TRENTON, N.J. (AP) — An experimental drug for one of the hardest-to-treat types of hepatitis C has been approved by the Food and Drug Administration, adding to the surge of new options — all much more effective but extremely costly — for patients with the liver-destroying virus.
Daklinza, developed by New York-based Bristol-Myers Squibb Co., is the first drug approved to treat genotype 3, the second-most-common form. About 10 percent of Americans with hepatitis C have genotype 3.
Because genotype 3 is so hard to cure and damages the liver more quickly than other types, Daklinza is to be taken with Sovaldi, one of two blockbuster hepatitis C drugs sold by market leader Gilead Sciences Inc., along with Harvoni.
Meanwhile, the FDA on Friday also approved Technivie, a combination drug made by AbbVie Inc. for one of the least common forms of hepatitis C, genotype 4. Technivie also must be taken with a second drug, a much-older, generic pill called ribavirin.
Daklinza will be available within a week, and Technivie in late August, according to their makers.
The spate of new pills launched since Sovaldi hit the market in 2013 has dramatically changed treatment for hepatitis C, a virus that silently damages the liver over many years.
Roughly 2.7 million Americans have it and millions more in other countries are infected. Most have no idea until the damage is done: decreased liver function, cirrhosis, liver failure requiring a transplant, liver cancer, infections, bleeding, jaundice and excess fluid in the abdomen.

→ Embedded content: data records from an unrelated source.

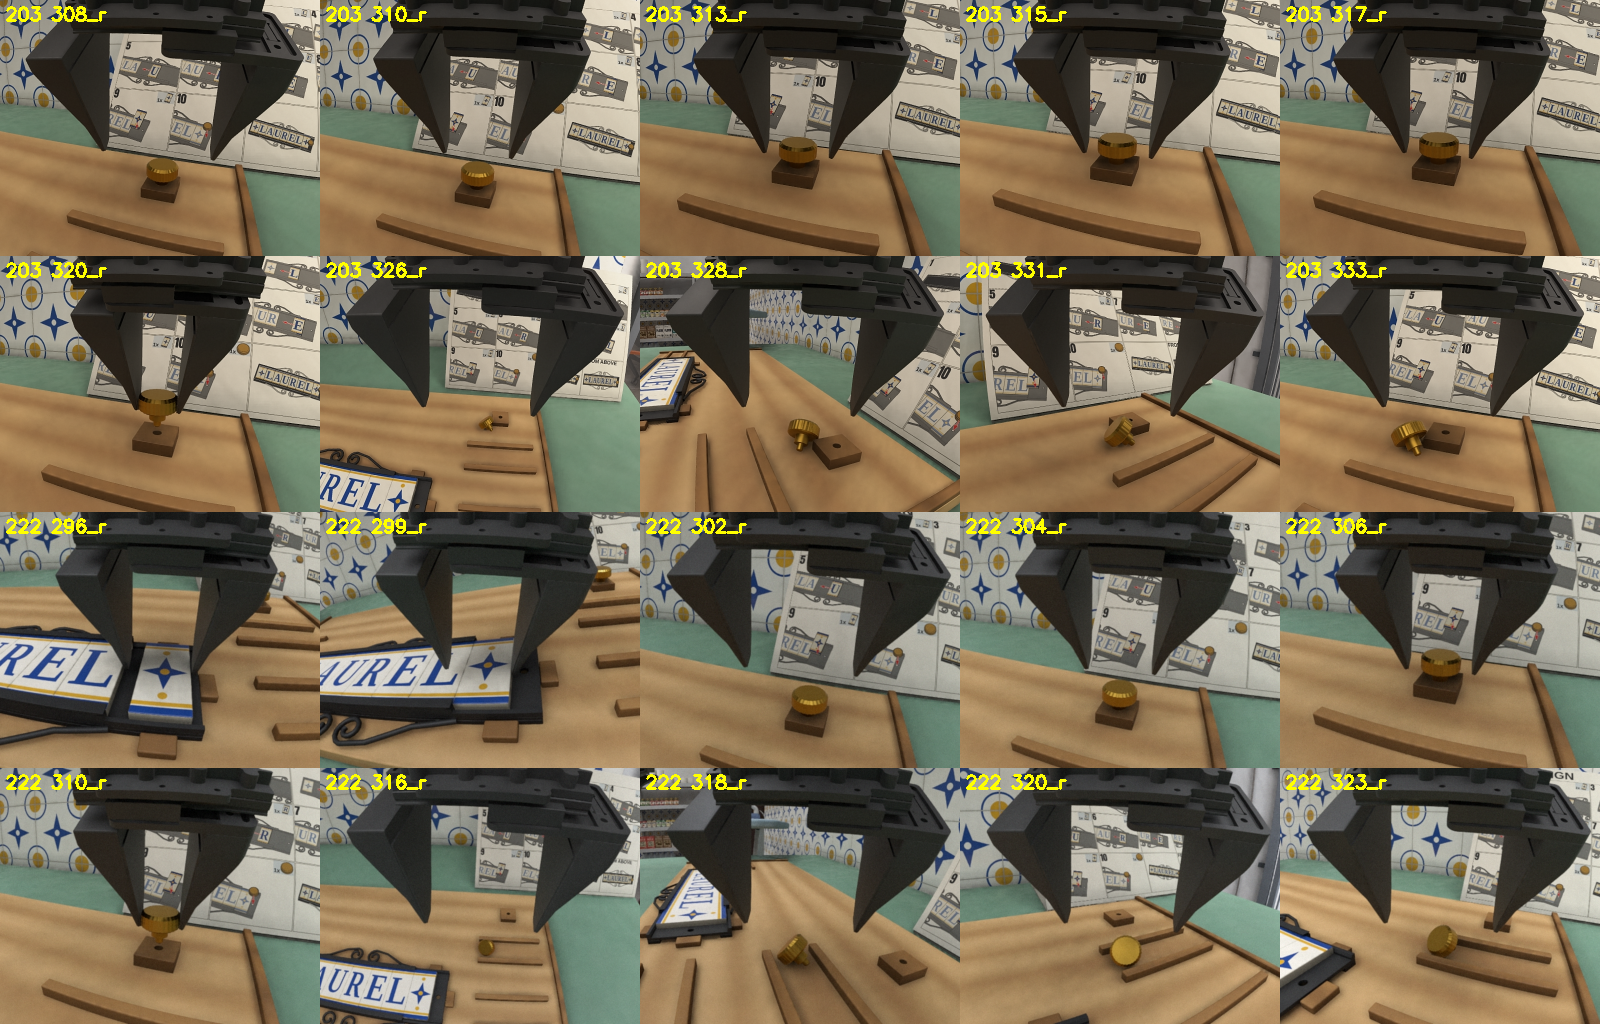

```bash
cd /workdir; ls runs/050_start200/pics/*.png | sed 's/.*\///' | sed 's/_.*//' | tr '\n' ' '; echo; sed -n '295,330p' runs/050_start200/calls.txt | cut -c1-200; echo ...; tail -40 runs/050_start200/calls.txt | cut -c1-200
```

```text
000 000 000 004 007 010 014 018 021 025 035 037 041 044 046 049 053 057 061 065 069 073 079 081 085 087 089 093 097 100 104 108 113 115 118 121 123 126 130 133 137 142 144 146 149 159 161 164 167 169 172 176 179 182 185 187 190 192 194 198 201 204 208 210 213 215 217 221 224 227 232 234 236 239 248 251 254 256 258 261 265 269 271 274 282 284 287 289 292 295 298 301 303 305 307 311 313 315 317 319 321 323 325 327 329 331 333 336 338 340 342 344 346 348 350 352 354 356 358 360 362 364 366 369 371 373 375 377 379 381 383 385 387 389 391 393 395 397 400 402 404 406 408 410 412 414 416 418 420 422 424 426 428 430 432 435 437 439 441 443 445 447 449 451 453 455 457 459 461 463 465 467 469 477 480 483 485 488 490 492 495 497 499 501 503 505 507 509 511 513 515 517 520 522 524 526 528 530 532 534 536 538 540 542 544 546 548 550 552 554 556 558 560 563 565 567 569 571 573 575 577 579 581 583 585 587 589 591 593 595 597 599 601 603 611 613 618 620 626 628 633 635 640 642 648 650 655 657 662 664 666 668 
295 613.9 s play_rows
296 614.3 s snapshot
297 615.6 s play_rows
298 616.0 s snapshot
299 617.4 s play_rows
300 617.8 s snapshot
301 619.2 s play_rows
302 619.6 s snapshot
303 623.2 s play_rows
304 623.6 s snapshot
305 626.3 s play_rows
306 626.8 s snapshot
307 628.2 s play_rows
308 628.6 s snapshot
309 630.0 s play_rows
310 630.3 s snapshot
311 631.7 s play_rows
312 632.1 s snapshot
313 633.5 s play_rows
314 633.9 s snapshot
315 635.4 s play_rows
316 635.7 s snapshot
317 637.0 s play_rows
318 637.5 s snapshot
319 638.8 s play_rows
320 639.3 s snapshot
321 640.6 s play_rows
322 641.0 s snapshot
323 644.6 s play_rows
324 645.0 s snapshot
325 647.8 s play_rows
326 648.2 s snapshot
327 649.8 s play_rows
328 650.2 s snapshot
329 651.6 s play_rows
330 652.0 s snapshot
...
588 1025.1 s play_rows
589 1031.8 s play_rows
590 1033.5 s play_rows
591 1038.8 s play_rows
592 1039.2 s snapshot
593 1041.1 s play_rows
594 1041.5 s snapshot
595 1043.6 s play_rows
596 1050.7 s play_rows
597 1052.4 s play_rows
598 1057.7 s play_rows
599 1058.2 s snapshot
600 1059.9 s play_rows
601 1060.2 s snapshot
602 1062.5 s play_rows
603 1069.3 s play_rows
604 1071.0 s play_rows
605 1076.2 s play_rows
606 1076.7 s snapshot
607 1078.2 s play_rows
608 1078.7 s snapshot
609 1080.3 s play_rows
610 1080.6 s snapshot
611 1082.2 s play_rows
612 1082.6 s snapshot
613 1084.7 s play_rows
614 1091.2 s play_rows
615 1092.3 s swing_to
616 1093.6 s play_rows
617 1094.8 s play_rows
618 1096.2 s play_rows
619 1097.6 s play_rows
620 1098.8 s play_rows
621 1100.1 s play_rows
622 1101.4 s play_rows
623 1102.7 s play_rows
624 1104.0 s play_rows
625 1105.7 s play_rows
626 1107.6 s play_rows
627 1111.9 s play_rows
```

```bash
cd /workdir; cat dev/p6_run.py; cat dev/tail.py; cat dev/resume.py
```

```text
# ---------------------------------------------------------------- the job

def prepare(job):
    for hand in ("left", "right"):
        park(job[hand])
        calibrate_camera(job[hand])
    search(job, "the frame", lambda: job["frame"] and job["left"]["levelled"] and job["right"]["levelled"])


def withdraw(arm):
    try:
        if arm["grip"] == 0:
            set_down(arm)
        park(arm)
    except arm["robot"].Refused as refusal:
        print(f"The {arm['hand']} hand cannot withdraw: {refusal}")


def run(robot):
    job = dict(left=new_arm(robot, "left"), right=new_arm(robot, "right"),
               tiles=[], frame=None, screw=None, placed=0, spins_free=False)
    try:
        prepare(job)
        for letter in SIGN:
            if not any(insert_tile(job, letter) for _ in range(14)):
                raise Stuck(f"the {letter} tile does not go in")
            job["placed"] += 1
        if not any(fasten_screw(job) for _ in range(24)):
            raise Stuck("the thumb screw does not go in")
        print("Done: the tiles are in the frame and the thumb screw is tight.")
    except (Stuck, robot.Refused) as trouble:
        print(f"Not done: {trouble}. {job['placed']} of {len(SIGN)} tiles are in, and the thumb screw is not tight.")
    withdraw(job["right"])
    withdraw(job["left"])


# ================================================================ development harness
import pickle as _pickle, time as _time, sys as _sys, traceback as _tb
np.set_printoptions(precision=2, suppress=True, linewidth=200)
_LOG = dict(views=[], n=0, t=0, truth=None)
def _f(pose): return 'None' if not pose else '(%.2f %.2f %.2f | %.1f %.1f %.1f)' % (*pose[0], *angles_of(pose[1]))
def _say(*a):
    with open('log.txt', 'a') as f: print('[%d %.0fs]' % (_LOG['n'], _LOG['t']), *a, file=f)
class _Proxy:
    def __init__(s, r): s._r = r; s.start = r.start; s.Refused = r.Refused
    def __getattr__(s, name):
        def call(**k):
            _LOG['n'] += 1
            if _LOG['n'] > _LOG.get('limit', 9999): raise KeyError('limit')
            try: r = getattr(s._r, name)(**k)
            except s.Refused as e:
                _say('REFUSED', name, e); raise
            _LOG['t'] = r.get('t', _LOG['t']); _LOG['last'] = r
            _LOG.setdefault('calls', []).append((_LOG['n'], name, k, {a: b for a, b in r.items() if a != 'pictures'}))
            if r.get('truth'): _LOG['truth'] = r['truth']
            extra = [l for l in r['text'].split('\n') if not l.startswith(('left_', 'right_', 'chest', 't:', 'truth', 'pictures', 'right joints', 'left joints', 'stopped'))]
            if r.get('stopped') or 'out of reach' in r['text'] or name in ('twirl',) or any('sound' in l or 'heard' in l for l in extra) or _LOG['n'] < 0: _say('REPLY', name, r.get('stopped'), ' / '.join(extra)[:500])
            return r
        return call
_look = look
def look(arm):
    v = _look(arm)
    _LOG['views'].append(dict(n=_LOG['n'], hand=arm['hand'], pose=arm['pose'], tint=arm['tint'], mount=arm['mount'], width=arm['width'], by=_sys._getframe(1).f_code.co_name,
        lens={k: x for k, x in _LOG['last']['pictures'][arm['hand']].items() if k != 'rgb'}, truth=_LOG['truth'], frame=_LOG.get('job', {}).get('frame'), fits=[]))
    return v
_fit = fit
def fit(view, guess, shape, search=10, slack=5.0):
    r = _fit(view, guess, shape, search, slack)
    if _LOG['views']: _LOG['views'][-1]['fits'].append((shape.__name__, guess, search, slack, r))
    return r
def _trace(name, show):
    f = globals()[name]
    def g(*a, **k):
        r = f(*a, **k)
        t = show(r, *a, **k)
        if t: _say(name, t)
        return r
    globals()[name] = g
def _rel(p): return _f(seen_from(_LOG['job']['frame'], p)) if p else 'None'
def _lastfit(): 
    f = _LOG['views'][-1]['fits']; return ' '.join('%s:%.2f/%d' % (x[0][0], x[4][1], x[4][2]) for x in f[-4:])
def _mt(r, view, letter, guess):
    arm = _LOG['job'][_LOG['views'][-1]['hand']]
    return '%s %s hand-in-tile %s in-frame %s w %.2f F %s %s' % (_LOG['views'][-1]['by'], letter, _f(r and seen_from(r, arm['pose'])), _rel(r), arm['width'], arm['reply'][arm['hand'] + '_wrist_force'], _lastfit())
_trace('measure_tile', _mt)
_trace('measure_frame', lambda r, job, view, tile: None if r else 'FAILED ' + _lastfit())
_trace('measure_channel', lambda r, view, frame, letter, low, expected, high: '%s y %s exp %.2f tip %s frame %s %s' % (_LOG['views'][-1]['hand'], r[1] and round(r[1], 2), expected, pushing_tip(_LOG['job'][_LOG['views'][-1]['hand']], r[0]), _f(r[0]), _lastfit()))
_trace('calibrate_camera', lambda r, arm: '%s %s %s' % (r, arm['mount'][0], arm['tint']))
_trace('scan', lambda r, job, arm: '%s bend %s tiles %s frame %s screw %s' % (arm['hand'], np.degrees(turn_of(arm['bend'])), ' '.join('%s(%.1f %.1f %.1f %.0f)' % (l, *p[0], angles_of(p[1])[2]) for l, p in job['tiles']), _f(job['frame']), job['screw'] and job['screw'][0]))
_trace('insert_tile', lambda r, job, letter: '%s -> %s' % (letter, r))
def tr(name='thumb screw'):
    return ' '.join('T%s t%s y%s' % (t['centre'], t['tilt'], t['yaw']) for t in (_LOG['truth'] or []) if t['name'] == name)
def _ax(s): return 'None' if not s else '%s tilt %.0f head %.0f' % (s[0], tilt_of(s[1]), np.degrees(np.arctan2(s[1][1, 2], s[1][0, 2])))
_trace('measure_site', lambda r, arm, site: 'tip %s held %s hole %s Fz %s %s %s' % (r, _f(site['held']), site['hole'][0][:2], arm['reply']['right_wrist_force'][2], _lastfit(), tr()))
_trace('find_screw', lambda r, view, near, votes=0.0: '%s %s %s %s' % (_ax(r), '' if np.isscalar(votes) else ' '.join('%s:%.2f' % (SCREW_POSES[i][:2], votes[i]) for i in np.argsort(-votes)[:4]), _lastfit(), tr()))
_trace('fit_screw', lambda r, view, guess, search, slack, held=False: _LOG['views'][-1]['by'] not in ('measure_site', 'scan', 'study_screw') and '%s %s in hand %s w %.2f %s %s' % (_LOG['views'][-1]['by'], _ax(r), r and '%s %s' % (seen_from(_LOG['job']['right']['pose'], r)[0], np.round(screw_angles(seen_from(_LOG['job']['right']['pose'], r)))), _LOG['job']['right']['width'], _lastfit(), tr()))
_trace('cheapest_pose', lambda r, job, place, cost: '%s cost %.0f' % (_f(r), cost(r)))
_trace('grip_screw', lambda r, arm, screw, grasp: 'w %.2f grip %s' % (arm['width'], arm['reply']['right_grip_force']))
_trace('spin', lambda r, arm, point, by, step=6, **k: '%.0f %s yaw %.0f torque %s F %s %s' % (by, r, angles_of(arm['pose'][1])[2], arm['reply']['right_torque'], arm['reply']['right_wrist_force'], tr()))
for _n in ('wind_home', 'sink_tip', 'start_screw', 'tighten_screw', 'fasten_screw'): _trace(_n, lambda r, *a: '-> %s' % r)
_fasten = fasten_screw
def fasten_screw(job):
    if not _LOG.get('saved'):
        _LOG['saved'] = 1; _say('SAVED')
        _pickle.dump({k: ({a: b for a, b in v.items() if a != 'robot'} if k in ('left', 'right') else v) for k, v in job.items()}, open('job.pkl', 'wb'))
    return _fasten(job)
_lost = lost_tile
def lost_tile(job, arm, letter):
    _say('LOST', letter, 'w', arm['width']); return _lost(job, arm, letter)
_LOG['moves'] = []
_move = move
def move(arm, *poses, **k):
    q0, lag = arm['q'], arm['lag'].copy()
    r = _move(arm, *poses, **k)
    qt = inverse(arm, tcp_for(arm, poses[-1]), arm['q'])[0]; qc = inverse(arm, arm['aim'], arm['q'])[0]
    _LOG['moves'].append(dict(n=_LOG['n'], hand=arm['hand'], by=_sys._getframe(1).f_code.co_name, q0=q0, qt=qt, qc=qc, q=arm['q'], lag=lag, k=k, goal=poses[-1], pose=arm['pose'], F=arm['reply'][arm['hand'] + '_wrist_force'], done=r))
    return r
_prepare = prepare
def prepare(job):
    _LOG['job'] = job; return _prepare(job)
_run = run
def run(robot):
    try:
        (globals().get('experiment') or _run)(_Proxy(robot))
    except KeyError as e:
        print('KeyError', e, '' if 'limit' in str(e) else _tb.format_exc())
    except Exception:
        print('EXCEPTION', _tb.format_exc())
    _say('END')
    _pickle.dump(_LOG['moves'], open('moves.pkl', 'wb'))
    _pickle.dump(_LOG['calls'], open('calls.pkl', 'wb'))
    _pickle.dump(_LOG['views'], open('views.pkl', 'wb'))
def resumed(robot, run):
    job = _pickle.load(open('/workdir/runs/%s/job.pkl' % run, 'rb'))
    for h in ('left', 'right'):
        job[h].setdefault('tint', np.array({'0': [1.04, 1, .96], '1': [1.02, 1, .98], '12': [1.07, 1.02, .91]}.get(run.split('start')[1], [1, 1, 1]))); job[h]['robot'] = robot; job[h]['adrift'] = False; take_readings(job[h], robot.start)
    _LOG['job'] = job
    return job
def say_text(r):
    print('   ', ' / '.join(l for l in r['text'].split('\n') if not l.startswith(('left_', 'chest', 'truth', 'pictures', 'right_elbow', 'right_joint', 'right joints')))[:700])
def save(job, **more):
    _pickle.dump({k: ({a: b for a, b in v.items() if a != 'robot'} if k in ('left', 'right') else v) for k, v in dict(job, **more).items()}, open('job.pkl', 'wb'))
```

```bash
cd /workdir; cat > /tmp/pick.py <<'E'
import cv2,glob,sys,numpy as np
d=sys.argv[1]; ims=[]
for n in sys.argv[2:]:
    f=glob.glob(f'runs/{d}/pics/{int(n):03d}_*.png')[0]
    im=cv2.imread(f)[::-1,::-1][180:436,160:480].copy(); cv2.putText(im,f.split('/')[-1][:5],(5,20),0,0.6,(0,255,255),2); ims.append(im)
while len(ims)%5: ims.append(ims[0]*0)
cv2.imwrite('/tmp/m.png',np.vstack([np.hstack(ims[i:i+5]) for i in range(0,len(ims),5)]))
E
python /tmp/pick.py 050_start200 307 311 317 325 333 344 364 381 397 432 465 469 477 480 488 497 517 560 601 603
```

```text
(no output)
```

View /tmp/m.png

For decades, treatment required pills and periodic injections that caused awful flu-like side effects, lasted for up to a year and only cured about 60 percent of patients. A few years ago, more-effective and shorter treatments were launched, including Victrelis from Merck & Co. and Olysio from Johnson & Johnson. Their sales plunged dramatically after Sovaldi was launched in December 2013, followed by Harvoni in October 2014 and AbbVie Inc.’s Viekira Pak in December 2014.
Those three drugs have slashed treatment time to 12 weeks and boosted cure rates to more than 90 percent, depending on which of several strains, or genotypes, the patient has and how advanced the person’s disease is.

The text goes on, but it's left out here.